В семидесятые годы прошлого века в Москве на углу улицы Чаплыгина и Большого Харитоньевского переулка на первом этаже старого пятиэтажного дома жила хорошенькая, опрятная девочка с вьющимися светлыми волосами, темно-зелеными глазами и тонкими чертами лица, в которых ощущалось нечто не вполне славянское, но, может быть, южное. Ее гибкое тело было создано для движения, танца и игры, она любила кататься на качелях, прыгать через веревочку, играть в салочки и прятки, а весною и летом устраивать под кустами сирени клады: зарывать в землю цветы одуванчиков и мать-и-мачехи, а если цветов не было, то обертки от конфет, и накрывать их сверху бутылочным стеклышком, чтобы через много лет под ними выросло счастье. Так делали все ее подружки в старом московском дворе, от которых Лиза отличалась разве что чуть большей грациозностью и резвостью. Однако непохожего и даже загадочного и странного в судьбе ее было предостаточно. До семи с половиной лет она жила в полном неведении о вещах, которые были хорошо знакомы ее маленьким ровесникам. Она не знала, кто такой Володя Ульянов, кто такие октябрята, пионеры, космонавты, коммунисты и целинники, какой праздник отмечает страна Седьмого ноября и Первого мая, ни даже как эта страна называется. Не знала она и своих родителей.
Мама Лизы умерла, когда девочке не было года, папа проживал в другом городе и никогда свою дочь не видел, а воспитывали Лизу две пожилые и очень своеобразные женщины, которые приходились ей родной и двоюродной бабушками. Одну она звала бабой Шурой, другую – бабой Алей.
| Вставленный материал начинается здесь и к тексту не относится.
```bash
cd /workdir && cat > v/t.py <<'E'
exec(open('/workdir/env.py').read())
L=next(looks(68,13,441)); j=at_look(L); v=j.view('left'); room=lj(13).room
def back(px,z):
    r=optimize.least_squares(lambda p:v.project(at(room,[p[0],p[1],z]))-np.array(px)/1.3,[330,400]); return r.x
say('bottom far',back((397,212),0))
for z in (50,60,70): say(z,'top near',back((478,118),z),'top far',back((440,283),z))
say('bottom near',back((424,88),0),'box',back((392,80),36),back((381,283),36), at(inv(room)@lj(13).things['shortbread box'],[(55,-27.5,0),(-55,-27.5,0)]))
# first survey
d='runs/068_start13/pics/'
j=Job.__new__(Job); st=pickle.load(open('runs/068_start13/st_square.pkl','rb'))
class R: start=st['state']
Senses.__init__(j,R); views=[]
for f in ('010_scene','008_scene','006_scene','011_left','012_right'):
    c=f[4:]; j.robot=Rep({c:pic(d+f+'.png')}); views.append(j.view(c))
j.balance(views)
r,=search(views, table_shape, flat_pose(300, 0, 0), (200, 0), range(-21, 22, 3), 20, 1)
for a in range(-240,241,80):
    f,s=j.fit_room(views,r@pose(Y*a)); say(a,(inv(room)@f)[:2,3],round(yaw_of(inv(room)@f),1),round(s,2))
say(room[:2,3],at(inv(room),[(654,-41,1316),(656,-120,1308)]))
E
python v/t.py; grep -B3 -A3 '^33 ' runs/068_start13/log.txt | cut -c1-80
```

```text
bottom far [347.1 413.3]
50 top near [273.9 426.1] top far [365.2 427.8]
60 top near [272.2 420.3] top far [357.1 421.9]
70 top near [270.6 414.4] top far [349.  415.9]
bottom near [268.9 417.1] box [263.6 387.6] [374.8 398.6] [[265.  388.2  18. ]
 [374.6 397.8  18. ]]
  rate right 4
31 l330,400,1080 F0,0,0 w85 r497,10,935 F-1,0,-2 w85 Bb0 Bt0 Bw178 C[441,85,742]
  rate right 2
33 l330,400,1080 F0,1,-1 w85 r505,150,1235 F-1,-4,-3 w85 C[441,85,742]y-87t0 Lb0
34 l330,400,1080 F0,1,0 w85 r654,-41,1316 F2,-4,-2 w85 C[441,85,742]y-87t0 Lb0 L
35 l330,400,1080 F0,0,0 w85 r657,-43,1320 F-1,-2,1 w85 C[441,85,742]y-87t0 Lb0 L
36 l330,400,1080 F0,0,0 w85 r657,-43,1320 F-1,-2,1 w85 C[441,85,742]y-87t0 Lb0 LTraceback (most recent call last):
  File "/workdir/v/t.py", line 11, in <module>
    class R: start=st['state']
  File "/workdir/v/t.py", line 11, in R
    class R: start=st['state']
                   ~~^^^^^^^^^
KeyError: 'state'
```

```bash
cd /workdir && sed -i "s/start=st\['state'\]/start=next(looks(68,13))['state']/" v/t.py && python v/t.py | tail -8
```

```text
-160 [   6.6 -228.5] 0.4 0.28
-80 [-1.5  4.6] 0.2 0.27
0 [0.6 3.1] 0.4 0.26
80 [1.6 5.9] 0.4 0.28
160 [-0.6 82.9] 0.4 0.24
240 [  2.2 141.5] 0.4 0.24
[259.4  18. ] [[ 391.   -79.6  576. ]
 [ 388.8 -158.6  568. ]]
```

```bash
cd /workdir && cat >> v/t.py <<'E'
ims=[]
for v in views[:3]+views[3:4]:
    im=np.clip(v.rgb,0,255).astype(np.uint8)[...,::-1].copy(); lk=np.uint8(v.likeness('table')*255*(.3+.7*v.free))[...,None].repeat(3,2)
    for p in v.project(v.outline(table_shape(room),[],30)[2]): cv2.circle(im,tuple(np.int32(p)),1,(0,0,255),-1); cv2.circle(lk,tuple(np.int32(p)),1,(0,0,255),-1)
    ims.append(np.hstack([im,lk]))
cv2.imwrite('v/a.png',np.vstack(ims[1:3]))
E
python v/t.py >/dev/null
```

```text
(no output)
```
Старушки были сестрами, в этом доме они родились и выросли, но долгое время находились в вынужденном отъезде в Архангельской области, а после жили в городе Кашине. Вернулись они на угол Чаплыгина и Большого Харитоньевского порознь: сначала Аля, а десять или немногим больше лет спустя – Шура.
Аля и Шура были очень дружны в молодости, но теперь трудно было представить более противоположных и по облику, и по духу созданий. Кроткая, худенькая, похожая на цыпленка, в шапке пирожком и пальто с песцовым воротником зимой и в ситцевом платье с белым платочком на голове летом баба Аля принадлежала к той породе женщин, которые довольно рано блекнут, но после этого будто останавливаются в возрасте и приобретают едва ли не бессмертие – бодрость, легкость, подвижность, безунывность. Никогда она ни на что не жаловалась, не роптала, ни о ком не сказала худого слова, ни перед кем не возгордилась, редко болела, и уже много лет торопливой, шустрой, восторженной старушкой ее помнили и обитатели углового дома, и приветливые к старожилам продавщицы булочной и молочного магазина, и прихожане храма Архангела Гавриила, иначе именуемого Меншиковой башней.
Младшую сестру бабы Али бабу Шуру и соседи, и продавщицы видели гораздо реже, а в Меншиковой башне и вовсе не знали, хотя имя ее всегда упоминалось сразу после Лизиного в заказных записках, которые подавала за здравие ближних баба Аля. Баба Шура вела жизнь затворническую и из дома выходила в самых исключительных случаях, когда заканчивались папиросы «Беломорканал». С трудом опираясь на палку, шла она по улице, ни на кого не глядя и ни с кем не здороваясь, но студеный тяжелый взгляд ее при этом выражал такое ко всему презрение, что и двор, и улица замирали и со смешанным чувством боязни и любопытства смотрели косматой старухе вослед и долго недобро шептались. Бабе Але было неловко за сестру, но поделать с нею она ничего не могла. Она только никогда не ходила с Шурой через двор вместе, чтобы не видеть, как матери закрывают младенцев, опасаясь сглаза, малые дети испуганно плачут, а мальчишки постарше свистят, улюлюкают и кидают в сторону хромоножки снежки или куски земли.